Prima della guerra, animati da spirito scoutistico, lui ed altri cinque amici, una volta scoperta San Fruttuoso, decisero di portarci le tende, le canne da pesca, la fiocina, e di provare a vivere per un po' in isolamento. Per modo di dire, visto che gli arrivava il pane tutti i giorni con la barca delle 7, compravano il vino e la carne dal ristorante e se non riuscivano a pescare c'era Piero, uno dei sei pescatori locali a provvedere. Però, considerato che erano tutti ragazzi per bene abituati a tre o quattro cameriere, non fu una decisione priva di coraggio.

Erano anche un po' poeti, due di loro sono diventati architetti, uno lavorava in banca ma suona jazz, insomma, un po' sognatori tutti quanti. I due architetti riuscirono anche a dipingere in mezzo alle formiche ed al salino, riempiendo L’Album del campeggio, Il Libro dei Sei, testimone un po' goliardico dellìavventura. Questo che c'entra con me? Beh, Papà non ha mai smesso da allora di andare a San Fruttuoso, ed è stato così pazzo da portarci la mamma in viaggio di nozze. All'epoca in cui tutte le amiche ricche andavano a Parigi, loro fecero un viaggio che meriterà prima o poi un altro racconto, e passarono i primi quindici giorni del loro matrimonio in una capanna (proprio come Giuseppe e Maria) che era stata una stalla, affittata da uno dei contadini che non aveva più la mucca.
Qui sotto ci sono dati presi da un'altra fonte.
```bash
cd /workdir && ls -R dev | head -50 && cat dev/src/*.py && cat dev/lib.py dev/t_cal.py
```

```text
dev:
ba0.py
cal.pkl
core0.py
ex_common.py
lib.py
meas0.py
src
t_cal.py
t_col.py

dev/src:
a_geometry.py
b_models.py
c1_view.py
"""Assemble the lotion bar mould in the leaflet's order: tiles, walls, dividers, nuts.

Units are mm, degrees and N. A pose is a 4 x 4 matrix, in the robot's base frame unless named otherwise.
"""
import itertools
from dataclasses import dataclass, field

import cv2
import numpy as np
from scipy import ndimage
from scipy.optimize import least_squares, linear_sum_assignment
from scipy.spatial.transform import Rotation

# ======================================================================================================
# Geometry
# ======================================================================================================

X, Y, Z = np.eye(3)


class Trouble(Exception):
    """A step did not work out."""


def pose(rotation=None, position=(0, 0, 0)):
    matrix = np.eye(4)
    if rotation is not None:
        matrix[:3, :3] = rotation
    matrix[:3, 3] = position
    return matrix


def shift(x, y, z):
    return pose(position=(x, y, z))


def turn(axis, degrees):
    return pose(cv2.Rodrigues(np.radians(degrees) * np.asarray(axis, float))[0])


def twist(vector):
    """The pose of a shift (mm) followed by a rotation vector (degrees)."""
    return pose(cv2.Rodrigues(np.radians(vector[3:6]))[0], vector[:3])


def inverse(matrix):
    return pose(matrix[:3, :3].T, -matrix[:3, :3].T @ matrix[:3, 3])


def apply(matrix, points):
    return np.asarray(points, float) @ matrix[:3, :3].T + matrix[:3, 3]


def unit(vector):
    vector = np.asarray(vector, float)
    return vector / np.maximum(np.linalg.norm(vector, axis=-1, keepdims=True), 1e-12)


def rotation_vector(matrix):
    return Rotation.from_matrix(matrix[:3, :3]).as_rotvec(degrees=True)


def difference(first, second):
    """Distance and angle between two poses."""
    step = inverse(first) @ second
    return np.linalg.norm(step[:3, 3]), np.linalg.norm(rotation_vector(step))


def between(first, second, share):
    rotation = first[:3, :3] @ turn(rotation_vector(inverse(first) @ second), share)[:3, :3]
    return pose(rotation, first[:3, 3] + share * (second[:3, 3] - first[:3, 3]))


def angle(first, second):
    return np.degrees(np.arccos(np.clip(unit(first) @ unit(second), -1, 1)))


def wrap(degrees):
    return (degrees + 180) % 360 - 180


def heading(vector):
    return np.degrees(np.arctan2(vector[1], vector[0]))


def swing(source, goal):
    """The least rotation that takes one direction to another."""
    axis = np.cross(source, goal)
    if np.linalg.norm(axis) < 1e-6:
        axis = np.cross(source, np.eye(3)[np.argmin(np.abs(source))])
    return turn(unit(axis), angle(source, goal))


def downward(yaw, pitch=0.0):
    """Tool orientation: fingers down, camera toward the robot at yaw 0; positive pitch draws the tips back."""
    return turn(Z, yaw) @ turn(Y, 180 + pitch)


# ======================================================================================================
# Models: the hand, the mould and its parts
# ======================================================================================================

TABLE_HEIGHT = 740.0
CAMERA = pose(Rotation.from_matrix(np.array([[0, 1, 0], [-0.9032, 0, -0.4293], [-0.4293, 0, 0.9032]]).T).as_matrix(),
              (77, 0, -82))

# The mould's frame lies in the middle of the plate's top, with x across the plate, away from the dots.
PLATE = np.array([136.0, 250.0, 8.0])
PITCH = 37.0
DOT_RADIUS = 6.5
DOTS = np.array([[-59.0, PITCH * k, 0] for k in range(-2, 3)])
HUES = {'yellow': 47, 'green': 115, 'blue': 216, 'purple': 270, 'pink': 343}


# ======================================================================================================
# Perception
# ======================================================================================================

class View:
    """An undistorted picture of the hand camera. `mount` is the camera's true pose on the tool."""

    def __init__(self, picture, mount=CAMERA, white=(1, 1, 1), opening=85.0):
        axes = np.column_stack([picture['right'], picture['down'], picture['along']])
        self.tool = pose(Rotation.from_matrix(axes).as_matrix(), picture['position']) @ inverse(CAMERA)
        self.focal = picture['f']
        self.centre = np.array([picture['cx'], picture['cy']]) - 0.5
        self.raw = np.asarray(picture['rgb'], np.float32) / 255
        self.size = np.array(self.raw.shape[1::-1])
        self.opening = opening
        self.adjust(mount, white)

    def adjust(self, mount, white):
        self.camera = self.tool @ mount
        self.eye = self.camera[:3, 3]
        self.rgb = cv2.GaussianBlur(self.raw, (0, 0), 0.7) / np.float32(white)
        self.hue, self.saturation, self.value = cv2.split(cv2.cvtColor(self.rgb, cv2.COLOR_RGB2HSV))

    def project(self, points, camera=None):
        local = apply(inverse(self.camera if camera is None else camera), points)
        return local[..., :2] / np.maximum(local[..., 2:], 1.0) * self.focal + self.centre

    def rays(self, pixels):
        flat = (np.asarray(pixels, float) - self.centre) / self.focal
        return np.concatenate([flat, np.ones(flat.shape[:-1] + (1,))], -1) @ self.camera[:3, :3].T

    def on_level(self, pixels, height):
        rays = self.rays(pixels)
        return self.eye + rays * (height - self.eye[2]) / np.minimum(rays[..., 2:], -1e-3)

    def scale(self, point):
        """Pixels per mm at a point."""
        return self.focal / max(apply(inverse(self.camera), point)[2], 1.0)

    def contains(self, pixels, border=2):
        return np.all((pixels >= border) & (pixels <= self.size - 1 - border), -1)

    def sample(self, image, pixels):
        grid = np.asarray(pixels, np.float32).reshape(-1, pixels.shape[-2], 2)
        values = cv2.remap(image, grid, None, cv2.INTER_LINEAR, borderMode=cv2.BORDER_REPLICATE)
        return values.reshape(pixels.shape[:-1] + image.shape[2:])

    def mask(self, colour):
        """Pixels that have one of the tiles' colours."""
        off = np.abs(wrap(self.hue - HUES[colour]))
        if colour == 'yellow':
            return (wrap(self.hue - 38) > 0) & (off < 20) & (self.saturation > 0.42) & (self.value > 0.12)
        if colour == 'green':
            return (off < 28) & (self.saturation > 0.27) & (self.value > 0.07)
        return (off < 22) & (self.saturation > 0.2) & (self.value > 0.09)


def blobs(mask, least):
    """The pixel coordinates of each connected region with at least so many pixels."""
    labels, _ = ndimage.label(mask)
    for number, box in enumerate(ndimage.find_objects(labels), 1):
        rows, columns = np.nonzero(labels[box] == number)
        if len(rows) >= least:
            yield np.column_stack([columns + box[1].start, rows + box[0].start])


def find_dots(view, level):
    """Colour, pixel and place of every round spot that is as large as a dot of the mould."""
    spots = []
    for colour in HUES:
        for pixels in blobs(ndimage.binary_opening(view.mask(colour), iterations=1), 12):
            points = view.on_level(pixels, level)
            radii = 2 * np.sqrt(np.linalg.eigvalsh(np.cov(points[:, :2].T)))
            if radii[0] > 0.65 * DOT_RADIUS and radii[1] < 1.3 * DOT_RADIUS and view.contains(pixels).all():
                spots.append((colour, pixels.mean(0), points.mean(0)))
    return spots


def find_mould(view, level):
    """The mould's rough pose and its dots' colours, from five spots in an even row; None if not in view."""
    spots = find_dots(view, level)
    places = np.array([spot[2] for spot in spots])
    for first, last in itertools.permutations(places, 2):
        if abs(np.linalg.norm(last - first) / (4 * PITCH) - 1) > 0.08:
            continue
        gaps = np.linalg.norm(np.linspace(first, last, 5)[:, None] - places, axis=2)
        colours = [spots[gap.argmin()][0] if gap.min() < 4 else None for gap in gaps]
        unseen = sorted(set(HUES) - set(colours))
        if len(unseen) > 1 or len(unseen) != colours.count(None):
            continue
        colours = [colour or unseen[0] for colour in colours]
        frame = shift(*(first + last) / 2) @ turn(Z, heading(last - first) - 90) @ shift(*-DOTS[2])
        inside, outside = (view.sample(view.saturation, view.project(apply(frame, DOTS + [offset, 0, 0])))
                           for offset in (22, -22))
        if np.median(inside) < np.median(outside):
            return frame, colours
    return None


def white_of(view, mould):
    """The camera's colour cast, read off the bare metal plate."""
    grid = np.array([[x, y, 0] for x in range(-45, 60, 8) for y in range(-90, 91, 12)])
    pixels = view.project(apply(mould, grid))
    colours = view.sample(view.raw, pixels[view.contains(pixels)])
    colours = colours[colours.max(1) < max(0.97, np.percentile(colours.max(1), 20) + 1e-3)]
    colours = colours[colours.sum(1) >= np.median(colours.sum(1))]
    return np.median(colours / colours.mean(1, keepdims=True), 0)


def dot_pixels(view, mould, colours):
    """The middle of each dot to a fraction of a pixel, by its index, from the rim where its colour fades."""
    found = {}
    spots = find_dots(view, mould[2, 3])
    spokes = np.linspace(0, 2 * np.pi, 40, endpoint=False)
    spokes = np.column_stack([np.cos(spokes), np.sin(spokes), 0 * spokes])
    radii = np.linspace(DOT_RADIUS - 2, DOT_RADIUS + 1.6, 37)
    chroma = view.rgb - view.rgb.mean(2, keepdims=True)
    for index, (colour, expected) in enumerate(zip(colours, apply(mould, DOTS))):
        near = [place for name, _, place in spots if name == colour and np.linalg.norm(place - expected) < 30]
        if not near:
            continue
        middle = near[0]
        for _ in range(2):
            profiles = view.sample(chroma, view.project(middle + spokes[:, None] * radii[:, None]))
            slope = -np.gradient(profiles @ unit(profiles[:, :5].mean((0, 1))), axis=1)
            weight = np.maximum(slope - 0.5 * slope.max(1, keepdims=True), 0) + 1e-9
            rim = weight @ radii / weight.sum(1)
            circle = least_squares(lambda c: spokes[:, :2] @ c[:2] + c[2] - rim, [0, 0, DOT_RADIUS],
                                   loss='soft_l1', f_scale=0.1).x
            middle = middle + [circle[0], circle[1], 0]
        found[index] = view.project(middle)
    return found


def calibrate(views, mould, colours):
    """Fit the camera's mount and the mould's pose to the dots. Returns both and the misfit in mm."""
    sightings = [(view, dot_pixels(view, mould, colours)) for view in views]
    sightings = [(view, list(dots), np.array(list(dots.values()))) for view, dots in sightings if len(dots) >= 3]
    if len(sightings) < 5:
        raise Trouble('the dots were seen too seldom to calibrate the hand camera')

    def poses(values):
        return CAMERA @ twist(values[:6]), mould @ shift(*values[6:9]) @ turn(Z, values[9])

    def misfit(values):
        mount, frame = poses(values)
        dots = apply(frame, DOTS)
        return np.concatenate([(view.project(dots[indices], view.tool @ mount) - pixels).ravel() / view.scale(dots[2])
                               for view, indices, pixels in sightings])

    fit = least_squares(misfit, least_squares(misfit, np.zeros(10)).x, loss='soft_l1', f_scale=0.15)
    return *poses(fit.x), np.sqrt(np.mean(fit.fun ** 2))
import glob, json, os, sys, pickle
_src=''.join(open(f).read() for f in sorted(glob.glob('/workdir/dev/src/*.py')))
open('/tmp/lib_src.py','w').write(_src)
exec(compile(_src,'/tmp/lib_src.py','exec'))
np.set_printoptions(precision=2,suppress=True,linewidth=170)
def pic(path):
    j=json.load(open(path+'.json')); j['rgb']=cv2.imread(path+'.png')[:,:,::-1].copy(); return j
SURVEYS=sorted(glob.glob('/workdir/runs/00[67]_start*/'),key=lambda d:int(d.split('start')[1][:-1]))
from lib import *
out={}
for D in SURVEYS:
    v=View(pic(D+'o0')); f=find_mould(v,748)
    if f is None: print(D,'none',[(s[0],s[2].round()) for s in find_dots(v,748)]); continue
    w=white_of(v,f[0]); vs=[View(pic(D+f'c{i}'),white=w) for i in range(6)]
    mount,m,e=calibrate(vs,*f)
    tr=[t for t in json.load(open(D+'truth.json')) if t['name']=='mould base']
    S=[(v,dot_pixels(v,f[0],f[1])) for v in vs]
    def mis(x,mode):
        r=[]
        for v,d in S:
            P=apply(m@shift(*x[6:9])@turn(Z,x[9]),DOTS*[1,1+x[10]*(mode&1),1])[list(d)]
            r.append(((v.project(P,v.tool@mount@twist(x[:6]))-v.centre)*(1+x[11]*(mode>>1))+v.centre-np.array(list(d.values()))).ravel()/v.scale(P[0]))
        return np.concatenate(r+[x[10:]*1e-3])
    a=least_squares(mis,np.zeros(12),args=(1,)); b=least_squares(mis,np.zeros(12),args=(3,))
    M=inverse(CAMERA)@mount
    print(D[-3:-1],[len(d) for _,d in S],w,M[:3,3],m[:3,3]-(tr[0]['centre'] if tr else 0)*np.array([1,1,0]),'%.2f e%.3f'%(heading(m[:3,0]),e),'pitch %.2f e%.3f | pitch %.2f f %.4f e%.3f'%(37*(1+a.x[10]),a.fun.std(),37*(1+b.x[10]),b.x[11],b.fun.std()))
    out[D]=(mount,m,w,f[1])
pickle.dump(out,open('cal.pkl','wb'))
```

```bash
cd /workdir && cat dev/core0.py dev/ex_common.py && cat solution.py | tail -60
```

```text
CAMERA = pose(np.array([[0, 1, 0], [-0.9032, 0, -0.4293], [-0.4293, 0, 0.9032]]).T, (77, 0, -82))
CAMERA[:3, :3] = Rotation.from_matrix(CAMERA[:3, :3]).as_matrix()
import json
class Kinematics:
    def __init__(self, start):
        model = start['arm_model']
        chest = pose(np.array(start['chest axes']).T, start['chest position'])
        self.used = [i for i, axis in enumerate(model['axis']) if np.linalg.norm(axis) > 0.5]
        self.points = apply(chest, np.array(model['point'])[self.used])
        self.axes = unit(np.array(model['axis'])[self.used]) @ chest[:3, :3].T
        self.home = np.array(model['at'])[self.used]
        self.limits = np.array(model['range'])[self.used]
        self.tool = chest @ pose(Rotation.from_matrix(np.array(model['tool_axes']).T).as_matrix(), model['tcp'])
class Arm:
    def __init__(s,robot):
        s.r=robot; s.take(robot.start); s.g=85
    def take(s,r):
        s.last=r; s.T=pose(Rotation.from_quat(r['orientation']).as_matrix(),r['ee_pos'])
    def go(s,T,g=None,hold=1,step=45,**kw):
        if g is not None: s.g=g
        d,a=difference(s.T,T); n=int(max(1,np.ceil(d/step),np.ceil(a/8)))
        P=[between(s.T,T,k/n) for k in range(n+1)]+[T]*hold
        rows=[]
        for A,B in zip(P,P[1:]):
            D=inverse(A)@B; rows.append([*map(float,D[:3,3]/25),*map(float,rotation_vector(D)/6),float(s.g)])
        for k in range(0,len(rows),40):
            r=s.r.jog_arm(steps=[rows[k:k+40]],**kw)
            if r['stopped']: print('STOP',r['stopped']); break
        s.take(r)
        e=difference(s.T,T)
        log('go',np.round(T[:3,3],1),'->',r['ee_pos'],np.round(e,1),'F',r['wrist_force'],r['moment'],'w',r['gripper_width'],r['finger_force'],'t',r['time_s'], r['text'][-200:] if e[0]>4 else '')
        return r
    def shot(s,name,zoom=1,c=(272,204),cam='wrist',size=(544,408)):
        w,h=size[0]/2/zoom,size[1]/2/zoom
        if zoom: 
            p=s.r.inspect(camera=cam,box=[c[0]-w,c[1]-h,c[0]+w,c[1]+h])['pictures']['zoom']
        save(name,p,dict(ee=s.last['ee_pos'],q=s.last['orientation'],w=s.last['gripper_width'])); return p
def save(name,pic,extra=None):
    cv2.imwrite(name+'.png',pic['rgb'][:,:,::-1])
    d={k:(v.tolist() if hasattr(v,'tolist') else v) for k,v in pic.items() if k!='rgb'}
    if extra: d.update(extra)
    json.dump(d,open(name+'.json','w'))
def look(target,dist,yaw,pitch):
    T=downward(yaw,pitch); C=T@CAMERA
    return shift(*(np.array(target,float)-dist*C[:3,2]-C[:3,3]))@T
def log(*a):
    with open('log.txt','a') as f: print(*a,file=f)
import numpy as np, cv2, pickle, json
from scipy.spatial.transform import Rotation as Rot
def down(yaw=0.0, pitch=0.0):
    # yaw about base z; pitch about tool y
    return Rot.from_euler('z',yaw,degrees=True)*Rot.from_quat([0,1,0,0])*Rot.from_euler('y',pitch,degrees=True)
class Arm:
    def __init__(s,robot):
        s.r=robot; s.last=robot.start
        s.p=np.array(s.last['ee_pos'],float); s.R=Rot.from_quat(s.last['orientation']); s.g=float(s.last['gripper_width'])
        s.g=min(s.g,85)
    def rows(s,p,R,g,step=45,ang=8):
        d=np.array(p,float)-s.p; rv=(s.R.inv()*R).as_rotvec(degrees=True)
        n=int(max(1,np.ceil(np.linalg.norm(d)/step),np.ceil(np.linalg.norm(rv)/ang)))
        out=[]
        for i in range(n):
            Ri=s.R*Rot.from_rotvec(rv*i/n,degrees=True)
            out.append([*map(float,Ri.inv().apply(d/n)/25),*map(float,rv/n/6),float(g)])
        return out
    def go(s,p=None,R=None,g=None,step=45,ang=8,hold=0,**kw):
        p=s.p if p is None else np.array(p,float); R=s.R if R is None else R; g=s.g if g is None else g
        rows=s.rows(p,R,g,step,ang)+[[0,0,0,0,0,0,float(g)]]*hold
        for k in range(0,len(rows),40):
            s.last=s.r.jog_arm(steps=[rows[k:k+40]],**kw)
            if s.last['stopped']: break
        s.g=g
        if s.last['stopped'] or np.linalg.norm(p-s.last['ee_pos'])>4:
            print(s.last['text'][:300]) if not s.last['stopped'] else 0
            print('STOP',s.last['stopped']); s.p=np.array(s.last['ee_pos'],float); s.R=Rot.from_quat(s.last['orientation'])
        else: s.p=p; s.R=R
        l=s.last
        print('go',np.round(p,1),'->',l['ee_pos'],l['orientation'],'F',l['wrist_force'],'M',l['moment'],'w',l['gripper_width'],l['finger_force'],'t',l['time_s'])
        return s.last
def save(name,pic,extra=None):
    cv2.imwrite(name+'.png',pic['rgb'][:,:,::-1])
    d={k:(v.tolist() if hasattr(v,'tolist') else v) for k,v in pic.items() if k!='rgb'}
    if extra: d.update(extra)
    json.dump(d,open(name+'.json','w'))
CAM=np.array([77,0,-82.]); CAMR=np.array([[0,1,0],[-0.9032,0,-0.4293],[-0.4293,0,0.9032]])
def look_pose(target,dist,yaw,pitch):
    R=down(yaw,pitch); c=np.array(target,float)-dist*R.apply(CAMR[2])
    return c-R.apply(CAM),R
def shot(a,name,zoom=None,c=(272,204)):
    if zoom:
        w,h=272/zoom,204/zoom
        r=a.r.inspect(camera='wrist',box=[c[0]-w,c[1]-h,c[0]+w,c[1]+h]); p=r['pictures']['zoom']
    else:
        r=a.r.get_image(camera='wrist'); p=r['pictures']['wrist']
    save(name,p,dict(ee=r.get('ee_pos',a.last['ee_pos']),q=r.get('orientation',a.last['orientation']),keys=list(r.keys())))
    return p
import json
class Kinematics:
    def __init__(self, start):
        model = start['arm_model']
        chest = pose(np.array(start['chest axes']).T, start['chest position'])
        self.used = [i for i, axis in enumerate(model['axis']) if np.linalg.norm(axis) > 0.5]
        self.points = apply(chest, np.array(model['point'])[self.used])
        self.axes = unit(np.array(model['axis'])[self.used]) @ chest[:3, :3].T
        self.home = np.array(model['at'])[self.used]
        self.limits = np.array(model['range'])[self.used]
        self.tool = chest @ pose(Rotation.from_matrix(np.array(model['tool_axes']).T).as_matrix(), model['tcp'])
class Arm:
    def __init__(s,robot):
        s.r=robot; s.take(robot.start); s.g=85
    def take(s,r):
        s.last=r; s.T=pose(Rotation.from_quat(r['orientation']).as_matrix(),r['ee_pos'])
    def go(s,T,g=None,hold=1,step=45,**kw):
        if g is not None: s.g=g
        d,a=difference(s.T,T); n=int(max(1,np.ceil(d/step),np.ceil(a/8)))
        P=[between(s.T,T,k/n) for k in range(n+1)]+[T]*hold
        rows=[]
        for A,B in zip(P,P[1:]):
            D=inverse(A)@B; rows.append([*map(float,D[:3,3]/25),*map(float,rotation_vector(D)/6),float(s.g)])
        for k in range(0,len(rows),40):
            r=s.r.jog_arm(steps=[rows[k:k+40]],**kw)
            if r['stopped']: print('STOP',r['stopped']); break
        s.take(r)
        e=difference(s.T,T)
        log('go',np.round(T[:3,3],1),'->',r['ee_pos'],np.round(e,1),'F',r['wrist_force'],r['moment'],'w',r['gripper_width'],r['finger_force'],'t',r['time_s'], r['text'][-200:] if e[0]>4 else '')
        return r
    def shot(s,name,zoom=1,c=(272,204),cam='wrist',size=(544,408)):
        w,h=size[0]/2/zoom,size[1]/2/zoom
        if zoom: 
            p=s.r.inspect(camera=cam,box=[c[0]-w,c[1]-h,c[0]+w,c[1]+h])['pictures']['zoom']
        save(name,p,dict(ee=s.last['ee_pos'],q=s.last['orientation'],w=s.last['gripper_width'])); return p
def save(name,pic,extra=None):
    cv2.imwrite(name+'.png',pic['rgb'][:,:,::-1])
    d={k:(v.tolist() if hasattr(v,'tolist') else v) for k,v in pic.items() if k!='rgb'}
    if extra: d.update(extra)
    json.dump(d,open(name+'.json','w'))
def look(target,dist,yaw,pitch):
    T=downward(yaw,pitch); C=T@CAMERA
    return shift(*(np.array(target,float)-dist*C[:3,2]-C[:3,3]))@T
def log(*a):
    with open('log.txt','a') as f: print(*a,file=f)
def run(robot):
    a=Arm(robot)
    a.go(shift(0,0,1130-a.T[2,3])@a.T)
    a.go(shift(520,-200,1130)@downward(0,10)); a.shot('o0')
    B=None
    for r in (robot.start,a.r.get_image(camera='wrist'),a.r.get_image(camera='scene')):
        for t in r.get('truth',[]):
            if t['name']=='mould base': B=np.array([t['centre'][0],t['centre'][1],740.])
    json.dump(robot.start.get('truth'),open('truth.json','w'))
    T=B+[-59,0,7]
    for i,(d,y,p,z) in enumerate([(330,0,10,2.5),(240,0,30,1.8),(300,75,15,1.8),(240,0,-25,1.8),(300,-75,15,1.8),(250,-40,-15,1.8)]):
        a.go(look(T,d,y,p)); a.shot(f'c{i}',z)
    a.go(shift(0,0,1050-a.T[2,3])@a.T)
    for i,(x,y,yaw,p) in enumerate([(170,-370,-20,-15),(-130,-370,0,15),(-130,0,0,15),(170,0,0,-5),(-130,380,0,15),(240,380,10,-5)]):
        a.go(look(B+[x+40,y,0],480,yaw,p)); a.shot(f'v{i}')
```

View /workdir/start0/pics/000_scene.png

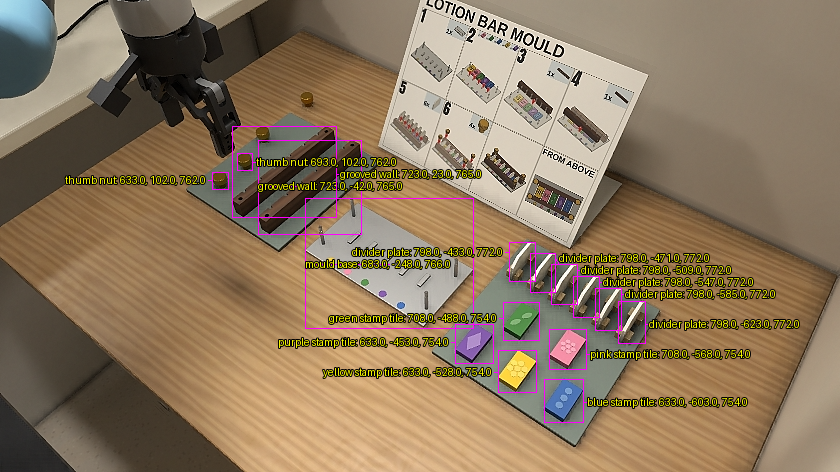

La capanna era ed è a circa un quarto d'ora di strada a piedi in alto verso Portofino vetta. Purtroppo non sono la primogenita, sennò avrei anche avuto il privilegio di rappresentare Gesù Bambino. Ma è una parte che è toccata a mia sorella Paola. Non che la mia famiglia vivesse in questo posto, purtroppo no; solo un paio di mesi all'anno papà lasciava perdere i suoi lavori per inselvatichirsi con noi a San Fruttuoso. L'architettura della capanna lasciava un po' a desiderare, per un occhio civilizzato. Il letto di papà era una rete elastica appoggiata sulla mangiatoia della mucca, quindi in effetti Gesù Bambino è stato papà! Spazio interno della casa, circa tre metri per tre.

Dal lato opposto il letto della mamma e nel terzo lato prima un letto, per Paola, poi l'altro, sopra, per me. Questo venne pian piano negli anni, in viaggio di nozze loro avevano solo due materassini per terra. Nel quarto lato la porta per entrare e un po' di mensole con un cucinino a due fornelli, una tenda a forma di casetta (la moschiera) appesa al soffitto per la roba da mangiare da tenere al riparo dalle mosche completavano il tutto. Il lavandino, appena fuori della porta per lavarsi i denti e i pezzi di corpo più esposti. E il bagno? Per quanto riguarda la pulizia non c'era niente di cui preoccuparsi: tutto il giorno in mare e docce continue (con la manichetta di gomma) per togliersi di dosso il sale, docce per star freschi, docce per levarsi l'odore del pesce appena pulito. Ma pur essendo una famiglia affiatata, ci sono cose che non si possono fare davanti a tutti. Ognuno possedeva quindi la sua zona preferita per i ritiri spirituali e la sua zappettina (nel giro di due giorni ovviamente se ne perdevano un paio.